Trim excess fat from the steaks and then cut each into 3/4-inch cubes. In a bowl, combine the pepper, sugar, garlic, oyster sauce, fish sauce and soy sauce. Add the beef and toss well to coat. Set aside to marinate for 20 minutes or up to 2 hours.

For the dressing, put the shallot in a mesh strainer and rinse under water for about 10 seconds to reduce some of the harshness. In large mixing bowl, combine the sugar, salt, pepper, vinegar and water. Stir to dissolve the sugar. Add the shallot. Put the watercress on top but hold off on tossing.

Heat the oil in a wok or large skillet over high heat. Add the beef and spread it out in one layer. Cook in batches, if necessary. Let the beef sear for about 1 minute, before shaking the wok or skillet to sear another side. Cook for another 30 seconds or so and shake. Cook the beef this way for about 4 minutes total, until nicely browned and medium rare.

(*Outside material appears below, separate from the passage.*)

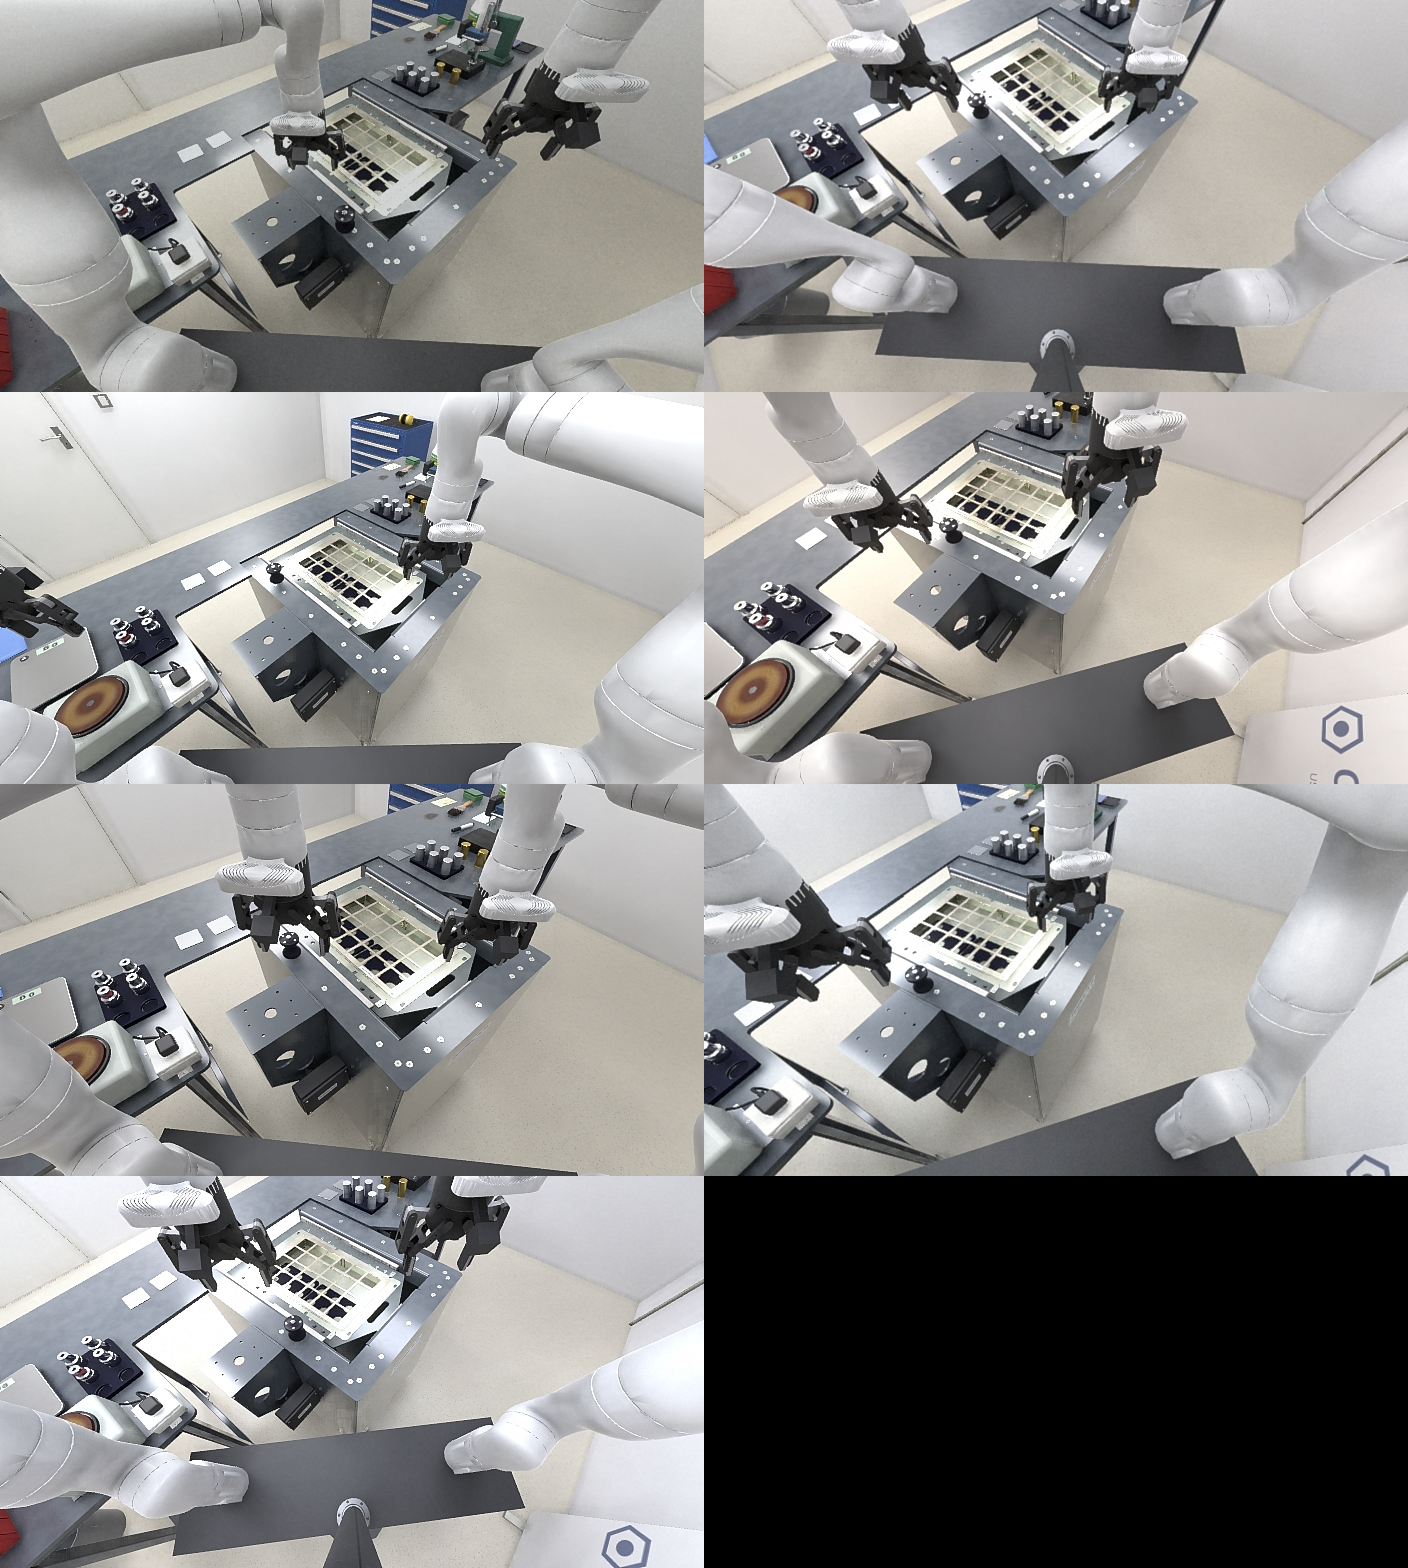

In between shakes, toss the watercress and transfer onto a platter or serving dish. When the beef is done, pile the beef on top of the watercress and serve immediately with lots of rice.

Use both the light and dark soy sauces if you want a little extra deep color. Feel free to dress up the final platter with some tomato wedges. If serving without the watercress, opt to present the beef with a side of salt, pepper, lime dipping sauce (muoi tieu chanh) for guests to dip the cubes in.